With 324 suites, 4,500 club seats and a stunning design, Estadio BBVA Bancomer is already one of the most notable soccer stadiums in the world. But architect David Lizarraga has an even bigger goal in mind with his design for the new Monterrey soccer stadium: to totally change how Latin American fans view the game experience.
The privately financed $200-million project received international recognition during the design stages, and with the opening of the new home of C.F. Monterrey – the Reyados – set for Aug. 2, the new stadium will certainly set a new standard for the hospitality experience in Latin America, if not the world.
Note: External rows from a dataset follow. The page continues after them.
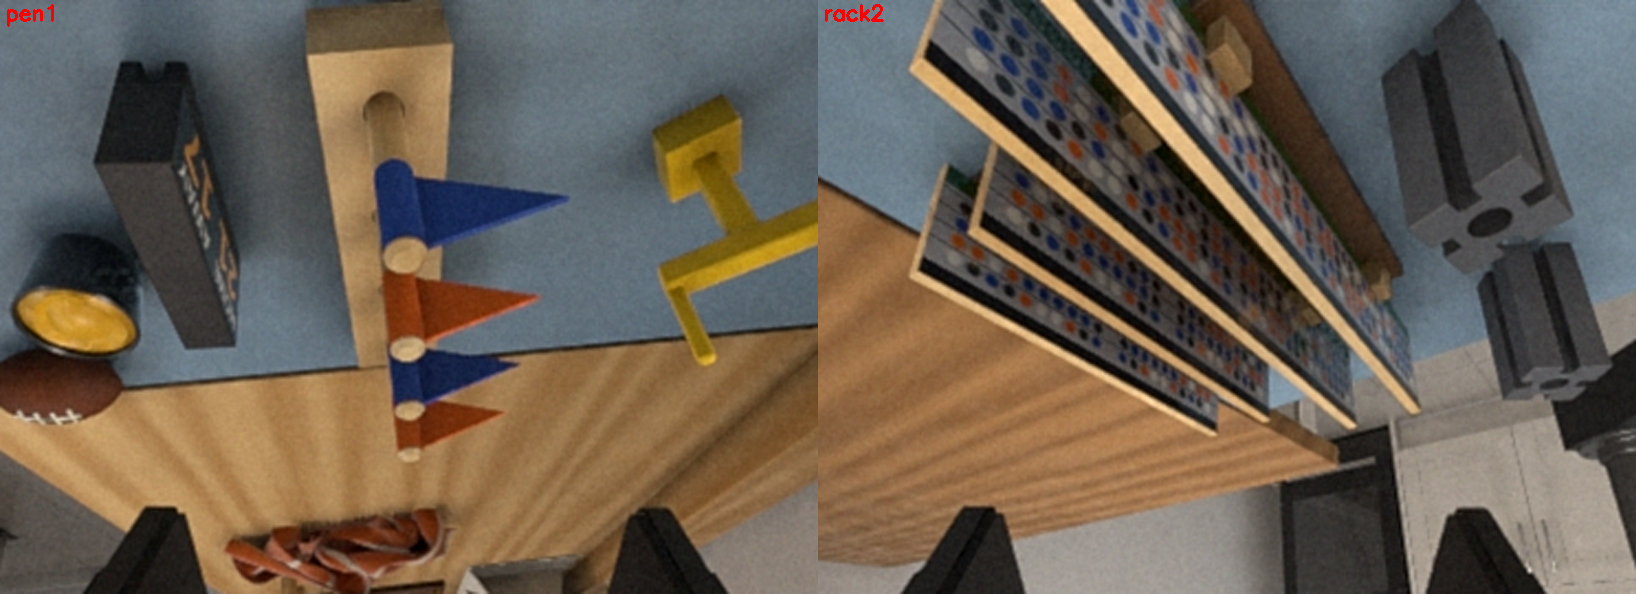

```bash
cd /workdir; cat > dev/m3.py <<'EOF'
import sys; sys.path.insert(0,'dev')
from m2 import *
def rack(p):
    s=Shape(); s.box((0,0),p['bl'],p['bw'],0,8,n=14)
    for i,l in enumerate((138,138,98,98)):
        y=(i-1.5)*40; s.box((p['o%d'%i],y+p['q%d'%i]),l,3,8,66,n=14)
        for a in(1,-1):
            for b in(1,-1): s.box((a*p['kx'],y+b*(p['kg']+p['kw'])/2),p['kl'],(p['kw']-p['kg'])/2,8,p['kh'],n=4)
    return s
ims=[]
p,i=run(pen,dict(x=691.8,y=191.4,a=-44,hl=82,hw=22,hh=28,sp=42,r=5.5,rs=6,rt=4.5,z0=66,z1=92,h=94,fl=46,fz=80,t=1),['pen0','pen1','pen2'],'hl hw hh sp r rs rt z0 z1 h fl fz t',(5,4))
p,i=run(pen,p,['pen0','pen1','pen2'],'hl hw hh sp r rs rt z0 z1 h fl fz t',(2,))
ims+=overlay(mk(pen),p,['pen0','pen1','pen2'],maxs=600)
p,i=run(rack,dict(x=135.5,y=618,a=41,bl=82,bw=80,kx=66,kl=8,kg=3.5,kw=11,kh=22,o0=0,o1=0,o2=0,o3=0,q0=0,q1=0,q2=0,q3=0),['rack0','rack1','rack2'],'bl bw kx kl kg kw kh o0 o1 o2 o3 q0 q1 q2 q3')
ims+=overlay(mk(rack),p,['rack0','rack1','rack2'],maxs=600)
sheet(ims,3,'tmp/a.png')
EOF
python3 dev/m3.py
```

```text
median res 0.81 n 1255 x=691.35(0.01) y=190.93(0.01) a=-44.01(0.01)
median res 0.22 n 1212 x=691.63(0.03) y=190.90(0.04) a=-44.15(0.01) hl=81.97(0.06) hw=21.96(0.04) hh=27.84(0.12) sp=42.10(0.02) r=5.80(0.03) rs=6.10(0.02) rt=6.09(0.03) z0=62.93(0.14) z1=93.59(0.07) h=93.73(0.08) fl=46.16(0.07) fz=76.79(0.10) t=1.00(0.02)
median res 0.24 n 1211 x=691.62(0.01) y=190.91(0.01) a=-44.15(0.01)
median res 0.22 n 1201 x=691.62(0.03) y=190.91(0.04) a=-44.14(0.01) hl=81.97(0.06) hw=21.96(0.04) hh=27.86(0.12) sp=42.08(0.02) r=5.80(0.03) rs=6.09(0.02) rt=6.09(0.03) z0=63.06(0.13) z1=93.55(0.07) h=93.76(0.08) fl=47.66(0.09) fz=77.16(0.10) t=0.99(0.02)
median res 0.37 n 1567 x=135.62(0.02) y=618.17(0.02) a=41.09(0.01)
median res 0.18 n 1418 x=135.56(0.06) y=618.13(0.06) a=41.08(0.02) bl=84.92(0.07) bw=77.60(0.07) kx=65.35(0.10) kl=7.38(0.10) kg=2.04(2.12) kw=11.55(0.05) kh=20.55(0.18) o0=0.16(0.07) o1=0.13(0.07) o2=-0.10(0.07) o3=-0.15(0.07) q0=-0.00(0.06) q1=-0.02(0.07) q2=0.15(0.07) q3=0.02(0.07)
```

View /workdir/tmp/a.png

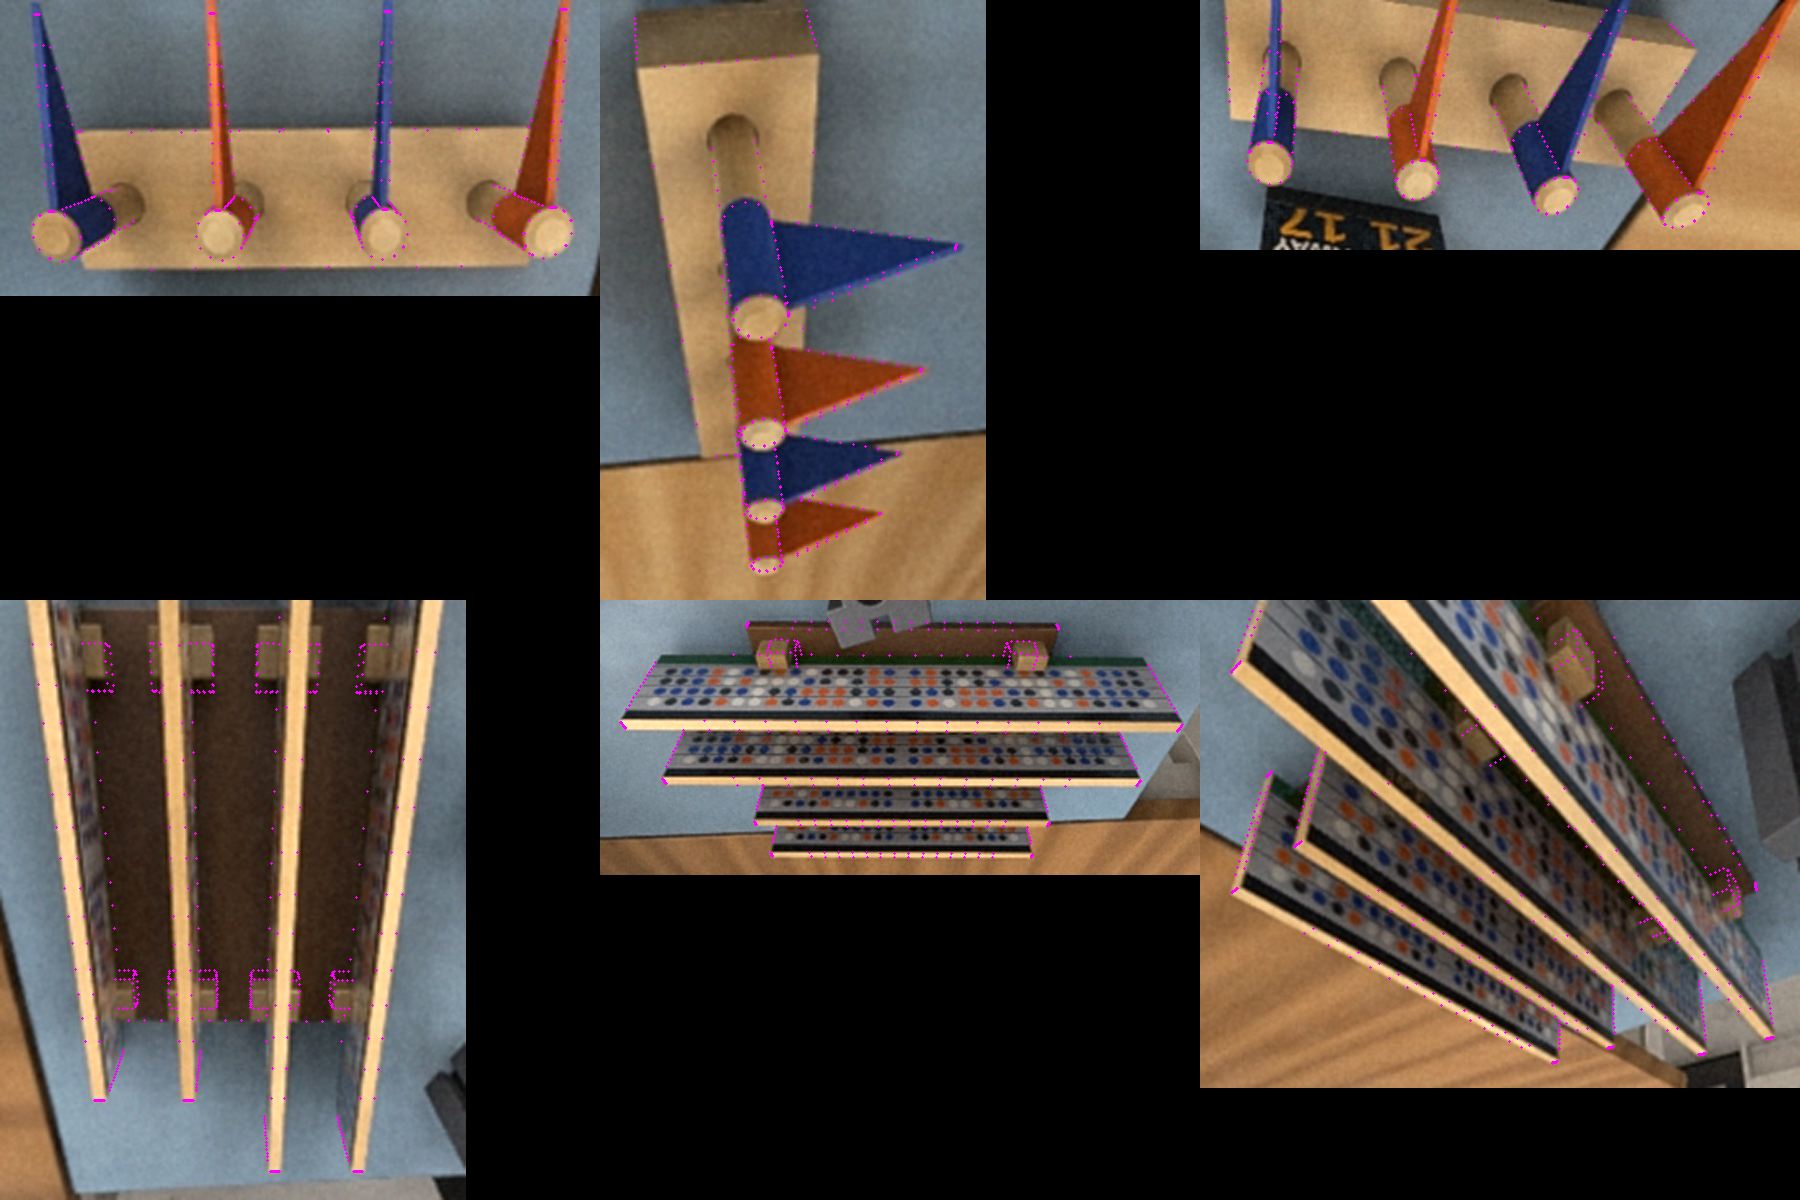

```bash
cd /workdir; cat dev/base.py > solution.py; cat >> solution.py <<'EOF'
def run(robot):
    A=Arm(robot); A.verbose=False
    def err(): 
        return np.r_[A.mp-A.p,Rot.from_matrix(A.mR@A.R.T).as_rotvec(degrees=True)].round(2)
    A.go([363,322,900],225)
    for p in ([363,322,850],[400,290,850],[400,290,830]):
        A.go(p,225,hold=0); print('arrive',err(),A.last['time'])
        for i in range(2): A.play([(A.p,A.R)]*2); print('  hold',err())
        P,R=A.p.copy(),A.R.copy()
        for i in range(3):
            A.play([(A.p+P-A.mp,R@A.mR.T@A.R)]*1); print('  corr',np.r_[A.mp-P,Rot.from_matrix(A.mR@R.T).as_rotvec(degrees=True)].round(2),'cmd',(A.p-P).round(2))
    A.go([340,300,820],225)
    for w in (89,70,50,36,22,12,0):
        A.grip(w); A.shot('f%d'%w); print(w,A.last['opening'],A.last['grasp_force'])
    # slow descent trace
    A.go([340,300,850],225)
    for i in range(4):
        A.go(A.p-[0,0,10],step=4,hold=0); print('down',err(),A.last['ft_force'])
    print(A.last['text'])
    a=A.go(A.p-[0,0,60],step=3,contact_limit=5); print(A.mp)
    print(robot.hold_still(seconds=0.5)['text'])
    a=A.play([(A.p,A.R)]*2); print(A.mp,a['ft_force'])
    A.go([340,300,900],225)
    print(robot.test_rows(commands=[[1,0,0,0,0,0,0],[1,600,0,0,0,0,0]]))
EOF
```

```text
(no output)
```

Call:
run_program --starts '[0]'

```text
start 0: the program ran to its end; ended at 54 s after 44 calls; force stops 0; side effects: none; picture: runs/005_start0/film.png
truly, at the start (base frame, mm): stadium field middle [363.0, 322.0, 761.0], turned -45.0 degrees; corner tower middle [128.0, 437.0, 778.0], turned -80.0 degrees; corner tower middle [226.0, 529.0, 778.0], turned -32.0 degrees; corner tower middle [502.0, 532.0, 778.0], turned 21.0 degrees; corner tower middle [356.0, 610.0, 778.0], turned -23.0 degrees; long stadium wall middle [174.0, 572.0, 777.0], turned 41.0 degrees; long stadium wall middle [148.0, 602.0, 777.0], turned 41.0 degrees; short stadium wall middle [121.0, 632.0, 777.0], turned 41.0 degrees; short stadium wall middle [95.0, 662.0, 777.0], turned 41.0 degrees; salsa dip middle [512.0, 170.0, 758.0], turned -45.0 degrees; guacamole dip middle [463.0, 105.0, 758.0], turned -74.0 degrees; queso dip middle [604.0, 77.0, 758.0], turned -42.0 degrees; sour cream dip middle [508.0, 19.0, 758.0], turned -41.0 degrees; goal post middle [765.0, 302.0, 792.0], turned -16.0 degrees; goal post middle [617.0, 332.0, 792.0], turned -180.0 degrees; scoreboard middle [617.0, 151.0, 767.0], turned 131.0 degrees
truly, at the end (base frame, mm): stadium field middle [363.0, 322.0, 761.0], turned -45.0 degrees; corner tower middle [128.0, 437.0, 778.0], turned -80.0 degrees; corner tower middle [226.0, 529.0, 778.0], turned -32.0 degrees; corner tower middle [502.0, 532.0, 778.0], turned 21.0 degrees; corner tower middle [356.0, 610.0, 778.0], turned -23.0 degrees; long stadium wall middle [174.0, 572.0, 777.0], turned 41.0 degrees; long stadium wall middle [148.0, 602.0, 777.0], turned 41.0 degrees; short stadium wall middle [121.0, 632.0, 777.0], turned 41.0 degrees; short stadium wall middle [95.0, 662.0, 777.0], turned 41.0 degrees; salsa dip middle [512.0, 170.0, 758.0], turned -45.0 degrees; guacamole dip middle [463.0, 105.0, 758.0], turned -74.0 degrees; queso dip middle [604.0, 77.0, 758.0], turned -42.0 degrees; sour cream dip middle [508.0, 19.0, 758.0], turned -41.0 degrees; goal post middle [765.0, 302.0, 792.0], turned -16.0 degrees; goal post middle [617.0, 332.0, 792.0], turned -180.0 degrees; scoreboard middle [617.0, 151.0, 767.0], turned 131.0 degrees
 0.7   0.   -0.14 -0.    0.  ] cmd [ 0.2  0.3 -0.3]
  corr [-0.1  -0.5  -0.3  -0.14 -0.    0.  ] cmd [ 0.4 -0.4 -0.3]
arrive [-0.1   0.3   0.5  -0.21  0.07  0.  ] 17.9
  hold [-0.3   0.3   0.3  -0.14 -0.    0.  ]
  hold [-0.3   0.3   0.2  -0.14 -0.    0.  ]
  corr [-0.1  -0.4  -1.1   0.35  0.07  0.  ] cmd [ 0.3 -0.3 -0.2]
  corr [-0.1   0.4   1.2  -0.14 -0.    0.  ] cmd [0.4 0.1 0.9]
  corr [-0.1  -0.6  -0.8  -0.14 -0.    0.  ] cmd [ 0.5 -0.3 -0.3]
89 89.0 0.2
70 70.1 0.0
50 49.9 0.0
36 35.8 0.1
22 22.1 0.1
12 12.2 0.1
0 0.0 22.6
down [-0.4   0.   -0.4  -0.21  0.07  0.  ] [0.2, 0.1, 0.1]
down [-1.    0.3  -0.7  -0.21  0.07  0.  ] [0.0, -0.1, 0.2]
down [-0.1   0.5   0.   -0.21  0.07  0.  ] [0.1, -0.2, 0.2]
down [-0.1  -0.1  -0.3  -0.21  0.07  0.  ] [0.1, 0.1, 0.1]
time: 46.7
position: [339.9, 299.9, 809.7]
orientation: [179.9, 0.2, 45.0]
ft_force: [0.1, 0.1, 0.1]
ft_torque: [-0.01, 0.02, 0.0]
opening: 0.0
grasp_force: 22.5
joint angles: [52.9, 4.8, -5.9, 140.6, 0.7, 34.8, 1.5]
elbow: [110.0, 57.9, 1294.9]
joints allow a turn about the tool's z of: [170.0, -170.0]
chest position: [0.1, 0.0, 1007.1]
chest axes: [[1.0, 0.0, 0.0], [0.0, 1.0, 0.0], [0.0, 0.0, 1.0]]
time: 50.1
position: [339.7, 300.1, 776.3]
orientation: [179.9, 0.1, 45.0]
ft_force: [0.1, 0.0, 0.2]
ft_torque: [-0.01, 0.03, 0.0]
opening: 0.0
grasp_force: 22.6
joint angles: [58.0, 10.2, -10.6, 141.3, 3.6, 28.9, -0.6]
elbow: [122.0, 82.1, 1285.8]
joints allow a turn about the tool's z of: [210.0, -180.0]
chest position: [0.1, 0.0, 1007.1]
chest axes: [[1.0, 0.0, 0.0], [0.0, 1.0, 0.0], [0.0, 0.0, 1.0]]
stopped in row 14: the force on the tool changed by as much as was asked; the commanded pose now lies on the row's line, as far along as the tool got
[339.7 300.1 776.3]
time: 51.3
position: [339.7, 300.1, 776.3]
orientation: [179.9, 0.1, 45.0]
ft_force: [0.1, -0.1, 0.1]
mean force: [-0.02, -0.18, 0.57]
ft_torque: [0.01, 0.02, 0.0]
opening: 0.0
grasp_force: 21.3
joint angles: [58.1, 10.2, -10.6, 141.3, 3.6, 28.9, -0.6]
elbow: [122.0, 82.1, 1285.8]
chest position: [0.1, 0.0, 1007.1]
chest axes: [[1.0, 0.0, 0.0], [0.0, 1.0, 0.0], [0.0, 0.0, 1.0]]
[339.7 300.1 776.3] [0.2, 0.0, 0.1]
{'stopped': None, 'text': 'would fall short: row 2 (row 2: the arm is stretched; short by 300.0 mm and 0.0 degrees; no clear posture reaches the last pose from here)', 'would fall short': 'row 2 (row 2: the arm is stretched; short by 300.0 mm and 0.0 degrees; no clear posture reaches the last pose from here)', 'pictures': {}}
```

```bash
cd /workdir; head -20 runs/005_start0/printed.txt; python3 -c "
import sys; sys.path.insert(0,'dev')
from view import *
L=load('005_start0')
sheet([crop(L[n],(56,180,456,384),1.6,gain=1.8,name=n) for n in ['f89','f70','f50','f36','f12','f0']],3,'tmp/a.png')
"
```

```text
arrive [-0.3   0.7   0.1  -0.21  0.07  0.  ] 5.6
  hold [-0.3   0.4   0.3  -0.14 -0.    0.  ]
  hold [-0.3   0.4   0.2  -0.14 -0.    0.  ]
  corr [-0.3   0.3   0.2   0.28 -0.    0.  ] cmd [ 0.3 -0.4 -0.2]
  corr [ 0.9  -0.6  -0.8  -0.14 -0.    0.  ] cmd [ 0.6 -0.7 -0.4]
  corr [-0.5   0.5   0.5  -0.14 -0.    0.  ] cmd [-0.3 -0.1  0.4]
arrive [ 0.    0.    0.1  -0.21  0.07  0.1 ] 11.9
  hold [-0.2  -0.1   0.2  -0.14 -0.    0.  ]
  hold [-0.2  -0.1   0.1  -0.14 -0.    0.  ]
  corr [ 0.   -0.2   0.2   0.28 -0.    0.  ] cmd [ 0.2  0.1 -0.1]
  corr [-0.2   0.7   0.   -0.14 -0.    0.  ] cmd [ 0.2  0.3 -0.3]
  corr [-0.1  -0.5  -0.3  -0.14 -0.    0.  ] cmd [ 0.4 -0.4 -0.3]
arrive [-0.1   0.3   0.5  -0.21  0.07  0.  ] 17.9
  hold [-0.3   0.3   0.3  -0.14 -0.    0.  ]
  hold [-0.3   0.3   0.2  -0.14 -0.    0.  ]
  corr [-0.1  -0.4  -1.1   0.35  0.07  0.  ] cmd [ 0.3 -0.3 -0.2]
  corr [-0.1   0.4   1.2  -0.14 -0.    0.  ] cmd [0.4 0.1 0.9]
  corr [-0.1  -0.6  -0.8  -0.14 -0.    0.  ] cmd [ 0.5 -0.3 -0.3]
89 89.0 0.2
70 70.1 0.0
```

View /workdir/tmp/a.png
For Lizarraga, senior architect and senior associate at Populous, overseeing the design of Estadio BBVA Bancomer was like going home – literally.
“I am from Mexico – I was born there, and I lived in Monterrey,” he said. “I am a soccer fan. Most of the facilities in Mexico are old: 50-year-old stadiums that are not the most comfortable. This new stadium will completely change the game as to how Mexicans experience a match, and I say that as a Mexican.”
Instead of cramming 51,000 fans into the smallest space possible, Lizarraga and crew set a goal of making sure every fan – in the suites, in the club seats, in the stands – has the best experience possible. The suites feature high-end finishes and upscale food concessions. Two club lounges with a total of 4,500 seats feature high-end drink bars and food offerings, as well as outdoor terraces and operable glass walls. One of the clubs has a kids’ zone, with separate gourmet dining. In addition, there is a balcony so fans can watch players coming onto the field via the access tunnel. In the stands, fans will be close to the action and will be entertained with two large high-def videoscreens.
“One of the main principles of design from the client was to create fan seating that is welcoming to everyone,” Lizarraga said. “That might sound like it is in the United States, but in Mexico it can be a littler rough. We wanted to change that. We wanted every person to feel safe and comfortable. This is a stadium for families.”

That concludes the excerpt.